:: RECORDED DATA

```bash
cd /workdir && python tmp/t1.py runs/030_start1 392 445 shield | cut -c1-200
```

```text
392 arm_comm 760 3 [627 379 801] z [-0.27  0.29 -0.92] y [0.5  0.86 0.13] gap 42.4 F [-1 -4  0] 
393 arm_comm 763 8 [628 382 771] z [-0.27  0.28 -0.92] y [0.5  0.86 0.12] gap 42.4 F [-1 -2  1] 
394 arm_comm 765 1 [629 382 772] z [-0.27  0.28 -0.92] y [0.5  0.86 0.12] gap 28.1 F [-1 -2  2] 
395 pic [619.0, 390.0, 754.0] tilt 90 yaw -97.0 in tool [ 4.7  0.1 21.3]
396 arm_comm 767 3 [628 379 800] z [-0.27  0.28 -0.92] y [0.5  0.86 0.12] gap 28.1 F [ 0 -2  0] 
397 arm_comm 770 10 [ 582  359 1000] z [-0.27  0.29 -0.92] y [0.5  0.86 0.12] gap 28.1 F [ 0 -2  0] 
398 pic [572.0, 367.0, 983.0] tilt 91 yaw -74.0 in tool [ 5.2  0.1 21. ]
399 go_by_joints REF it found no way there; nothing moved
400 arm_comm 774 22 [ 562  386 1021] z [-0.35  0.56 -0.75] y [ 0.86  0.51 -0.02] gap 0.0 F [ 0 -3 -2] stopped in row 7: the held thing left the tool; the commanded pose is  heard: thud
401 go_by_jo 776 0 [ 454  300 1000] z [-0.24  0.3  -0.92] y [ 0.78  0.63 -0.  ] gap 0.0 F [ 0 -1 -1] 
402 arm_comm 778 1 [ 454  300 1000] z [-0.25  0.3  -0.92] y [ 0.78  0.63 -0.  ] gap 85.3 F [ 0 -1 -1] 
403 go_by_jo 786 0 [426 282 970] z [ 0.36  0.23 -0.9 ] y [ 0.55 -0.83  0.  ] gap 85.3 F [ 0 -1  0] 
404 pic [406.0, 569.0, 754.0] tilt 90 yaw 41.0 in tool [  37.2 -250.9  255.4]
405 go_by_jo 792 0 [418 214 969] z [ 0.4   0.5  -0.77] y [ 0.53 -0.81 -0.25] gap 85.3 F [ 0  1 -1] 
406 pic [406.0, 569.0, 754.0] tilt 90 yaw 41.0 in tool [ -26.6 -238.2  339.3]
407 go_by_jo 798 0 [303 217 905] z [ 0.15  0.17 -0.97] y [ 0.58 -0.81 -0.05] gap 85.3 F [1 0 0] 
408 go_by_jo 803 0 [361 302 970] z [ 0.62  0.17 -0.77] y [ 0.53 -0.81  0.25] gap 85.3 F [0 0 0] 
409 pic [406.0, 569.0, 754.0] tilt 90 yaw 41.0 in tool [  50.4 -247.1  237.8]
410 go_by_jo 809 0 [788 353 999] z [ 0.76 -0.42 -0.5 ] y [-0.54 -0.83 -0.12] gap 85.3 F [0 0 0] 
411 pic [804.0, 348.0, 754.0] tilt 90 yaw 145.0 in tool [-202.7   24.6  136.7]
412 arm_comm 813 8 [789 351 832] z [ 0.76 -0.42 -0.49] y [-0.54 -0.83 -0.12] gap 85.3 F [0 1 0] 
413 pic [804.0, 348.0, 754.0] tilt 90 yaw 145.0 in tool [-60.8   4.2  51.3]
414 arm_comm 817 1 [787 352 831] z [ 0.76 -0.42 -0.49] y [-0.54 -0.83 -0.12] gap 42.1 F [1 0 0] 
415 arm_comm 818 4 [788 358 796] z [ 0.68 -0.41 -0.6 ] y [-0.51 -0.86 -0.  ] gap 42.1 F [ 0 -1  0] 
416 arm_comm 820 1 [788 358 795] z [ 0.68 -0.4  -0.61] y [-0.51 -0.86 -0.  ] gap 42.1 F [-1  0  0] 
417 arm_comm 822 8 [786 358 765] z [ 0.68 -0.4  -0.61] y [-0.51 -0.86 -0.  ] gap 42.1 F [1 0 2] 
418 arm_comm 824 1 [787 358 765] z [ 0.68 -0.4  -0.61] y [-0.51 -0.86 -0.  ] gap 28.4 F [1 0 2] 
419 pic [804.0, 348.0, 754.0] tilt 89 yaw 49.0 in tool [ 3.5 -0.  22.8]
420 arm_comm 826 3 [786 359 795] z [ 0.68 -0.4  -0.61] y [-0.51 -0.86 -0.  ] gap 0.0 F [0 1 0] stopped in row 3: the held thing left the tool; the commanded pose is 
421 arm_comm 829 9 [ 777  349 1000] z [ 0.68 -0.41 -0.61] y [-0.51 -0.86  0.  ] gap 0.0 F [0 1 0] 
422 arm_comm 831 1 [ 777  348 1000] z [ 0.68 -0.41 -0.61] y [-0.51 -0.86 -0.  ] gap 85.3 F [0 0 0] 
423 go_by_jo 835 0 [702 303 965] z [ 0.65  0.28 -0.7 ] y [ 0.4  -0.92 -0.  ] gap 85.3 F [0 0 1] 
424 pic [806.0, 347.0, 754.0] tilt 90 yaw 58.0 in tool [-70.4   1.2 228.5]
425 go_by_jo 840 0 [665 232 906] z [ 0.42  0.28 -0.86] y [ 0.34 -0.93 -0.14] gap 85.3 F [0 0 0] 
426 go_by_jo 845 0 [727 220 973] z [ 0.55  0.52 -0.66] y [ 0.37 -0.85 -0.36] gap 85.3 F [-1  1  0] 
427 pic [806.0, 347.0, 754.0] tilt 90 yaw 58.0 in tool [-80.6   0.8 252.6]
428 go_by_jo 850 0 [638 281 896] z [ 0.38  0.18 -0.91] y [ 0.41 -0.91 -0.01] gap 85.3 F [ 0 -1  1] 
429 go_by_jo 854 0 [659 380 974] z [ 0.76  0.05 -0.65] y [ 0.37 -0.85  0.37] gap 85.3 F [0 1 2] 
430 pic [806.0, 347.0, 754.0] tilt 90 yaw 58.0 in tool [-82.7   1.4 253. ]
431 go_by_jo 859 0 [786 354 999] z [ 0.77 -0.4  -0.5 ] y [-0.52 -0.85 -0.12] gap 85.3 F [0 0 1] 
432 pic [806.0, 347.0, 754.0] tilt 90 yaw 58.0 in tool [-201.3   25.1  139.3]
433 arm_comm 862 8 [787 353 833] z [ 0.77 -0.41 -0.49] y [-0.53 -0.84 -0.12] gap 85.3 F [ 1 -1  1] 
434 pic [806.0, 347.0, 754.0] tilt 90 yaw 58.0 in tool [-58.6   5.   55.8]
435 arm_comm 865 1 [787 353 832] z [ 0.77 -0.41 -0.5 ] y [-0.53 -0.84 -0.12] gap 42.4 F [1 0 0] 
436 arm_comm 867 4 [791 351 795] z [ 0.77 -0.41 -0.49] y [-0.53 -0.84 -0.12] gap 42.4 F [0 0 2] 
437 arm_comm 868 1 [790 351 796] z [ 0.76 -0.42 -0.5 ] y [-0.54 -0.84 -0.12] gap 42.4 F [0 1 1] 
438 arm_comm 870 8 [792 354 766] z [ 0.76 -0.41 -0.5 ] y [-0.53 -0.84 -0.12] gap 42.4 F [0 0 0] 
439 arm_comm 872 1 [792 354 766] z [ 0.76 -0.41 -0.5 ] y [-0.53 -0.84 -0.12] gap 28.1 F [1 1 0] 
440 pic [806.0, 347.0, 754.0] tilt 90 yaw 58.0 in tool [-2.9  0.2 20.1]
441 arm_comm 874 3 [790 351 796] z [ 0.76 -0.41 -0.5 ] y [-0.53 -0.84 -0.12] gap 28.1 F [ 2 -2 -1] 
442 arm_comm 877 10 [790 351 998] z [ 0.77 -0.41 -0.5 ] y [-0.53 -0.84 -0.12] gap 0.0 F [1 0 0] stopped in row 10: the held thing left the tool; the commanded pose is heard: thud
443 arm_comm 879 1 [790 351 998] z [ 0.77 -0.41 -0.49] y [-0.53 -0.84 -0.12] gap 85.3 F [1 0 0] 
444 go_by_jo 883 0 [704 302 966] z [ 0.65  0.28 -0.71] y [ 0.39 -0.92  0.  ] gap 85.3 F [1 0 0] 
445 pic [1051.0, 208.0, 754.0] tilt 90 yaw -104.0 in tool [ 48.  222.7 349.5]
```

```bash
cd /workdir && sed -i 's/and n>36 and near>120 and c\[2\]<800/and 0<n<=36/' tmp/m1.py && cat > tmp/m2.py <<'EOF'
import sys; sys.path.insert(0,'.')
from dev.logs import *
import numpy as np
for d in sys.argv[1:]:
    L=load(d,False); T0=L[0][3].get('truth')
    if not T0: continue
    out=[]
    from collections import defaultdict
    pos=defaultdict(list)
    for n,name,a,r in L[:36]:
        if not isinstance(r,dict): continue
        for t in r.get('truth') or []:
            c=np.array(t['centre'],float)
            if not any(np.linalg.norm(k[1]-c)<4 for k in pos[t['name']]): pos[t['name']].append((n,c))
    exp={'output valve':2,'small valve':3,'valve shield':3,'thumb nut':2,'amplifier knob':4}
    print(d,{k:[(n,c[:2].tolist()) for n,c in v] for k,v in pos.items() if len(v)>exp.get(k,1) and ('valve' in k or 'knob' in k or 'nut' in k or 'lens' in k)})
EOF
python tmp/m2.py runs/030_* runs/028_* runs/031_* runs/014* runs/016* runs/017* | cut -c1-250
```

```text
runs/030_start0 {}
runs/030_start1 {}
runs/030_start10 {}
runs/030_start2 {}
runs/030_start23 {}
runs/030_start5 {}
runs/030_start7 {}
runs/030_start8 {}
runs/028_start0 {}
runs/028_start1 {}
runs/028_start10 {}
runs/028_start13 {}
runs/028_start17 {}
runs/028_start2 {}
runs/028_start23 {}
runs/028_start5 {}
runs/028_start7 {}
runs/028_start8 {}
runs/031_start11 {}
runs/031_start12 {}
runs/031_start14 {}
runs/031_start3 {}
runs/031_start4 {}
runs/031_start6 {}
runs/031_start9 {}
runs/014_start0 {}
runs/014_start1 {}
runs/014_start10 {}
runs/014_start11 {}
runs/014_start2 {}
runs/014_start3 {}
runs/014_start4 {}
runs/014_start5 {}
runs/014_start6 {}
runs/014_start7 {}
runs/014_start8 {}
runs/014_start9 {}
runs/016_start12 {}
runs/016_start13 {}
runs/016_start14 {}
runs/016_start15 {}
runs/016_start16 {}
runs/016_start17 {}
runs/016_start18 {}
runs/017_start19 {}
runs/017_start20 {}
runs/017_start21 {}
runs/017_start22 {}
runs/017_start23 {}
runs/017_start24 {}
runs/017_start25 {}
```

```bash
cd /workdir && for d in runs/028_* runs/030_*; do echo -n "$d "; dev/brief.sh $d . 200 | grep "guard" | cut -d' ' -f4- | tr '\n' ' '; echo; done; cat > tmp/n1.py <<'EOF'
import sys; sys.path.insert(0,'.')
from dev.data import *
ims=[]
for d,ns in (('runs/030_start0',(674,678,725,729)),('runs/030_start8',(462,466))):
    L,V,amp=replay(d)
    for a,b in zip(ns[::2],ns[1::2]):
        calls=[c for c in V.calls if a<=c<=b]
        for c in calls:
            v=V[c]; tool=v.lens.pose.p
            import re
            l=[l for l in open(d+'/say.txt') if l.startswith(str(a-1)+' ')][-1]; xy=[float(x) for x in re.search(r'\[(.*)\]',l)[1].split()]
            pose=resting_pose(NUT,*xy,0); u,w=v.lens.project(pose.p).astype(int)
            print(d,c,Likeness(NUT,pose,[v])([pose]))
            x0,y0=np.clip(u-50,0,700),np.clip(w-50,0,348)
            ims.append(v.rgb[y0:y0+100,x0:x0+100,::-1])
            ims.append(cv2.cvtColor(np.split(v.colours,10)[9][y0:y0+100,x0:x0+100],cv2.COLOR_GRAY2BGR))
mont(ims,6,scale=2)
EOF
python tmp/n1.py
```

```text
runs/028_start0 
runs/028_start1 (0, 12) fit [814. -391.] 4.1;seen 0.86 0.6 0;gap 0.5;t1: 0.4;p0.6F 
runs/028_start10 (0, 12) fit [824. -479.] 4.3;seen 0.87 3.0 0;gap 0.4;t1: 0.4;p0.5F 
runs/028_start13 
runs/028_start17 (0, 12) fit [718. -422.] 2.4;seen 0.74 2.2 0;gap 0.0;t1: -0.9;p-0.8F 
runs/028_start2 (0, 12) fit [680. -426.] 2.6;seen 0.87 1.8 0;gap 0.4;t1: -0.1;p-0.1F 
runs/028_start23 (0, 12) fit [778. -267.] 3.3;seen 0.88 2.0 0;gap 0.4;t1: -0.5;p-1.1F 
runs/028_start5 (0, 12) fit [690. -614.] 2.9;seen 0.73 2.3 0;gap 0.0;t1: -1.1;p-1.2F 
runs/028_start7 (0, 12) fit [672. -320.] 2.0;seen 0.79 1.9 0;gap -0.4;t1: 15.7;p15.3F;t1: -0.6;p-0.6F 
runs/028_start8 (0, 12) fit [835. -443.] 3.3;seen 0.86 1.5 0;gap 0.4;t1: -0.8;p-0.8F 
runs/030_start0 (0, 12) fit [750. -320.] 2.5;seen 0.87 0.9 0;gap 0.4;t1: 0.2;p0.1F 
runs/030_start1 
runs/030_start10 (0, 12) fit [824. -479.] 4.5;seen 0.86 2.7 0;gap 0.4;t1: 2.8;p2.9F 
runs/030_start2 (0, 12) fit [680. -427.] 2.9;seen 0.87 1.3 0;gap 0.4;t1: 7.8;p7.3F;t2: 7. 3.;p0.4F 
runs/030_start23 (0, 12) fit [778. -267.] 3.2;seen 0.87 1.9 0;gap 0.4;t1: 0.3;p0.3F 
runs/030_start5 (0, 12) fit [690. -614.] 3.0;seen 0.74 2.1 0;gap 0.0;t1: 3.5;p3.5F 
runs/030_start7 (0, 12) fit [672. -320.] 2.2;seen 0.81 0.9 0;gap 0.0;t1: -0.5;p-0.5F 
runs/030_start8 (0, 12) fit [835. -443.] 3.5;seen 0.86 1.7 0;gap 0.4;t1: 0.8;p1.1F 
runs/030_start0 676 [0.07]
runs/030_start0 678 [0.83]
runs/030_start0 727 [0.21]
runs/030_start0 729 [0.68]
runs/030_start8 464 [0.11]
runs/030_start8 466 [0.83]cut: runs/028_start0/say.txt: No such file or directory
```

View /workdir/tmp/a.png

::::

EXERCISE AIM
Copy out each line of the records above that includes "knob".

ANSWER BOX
    exp={'output valve':2,'small valve':3,'valve shield':3,'thumb nut':2,'amplifier knob':4}
    print(d,{k:[(n,c[:2].tolist()) for n,c in v] for k,v in pos.items() if len(v)>exp.get(k,1) and ('valve' in k or 'knob' in k or 'nut' in k or 'lens' in k)})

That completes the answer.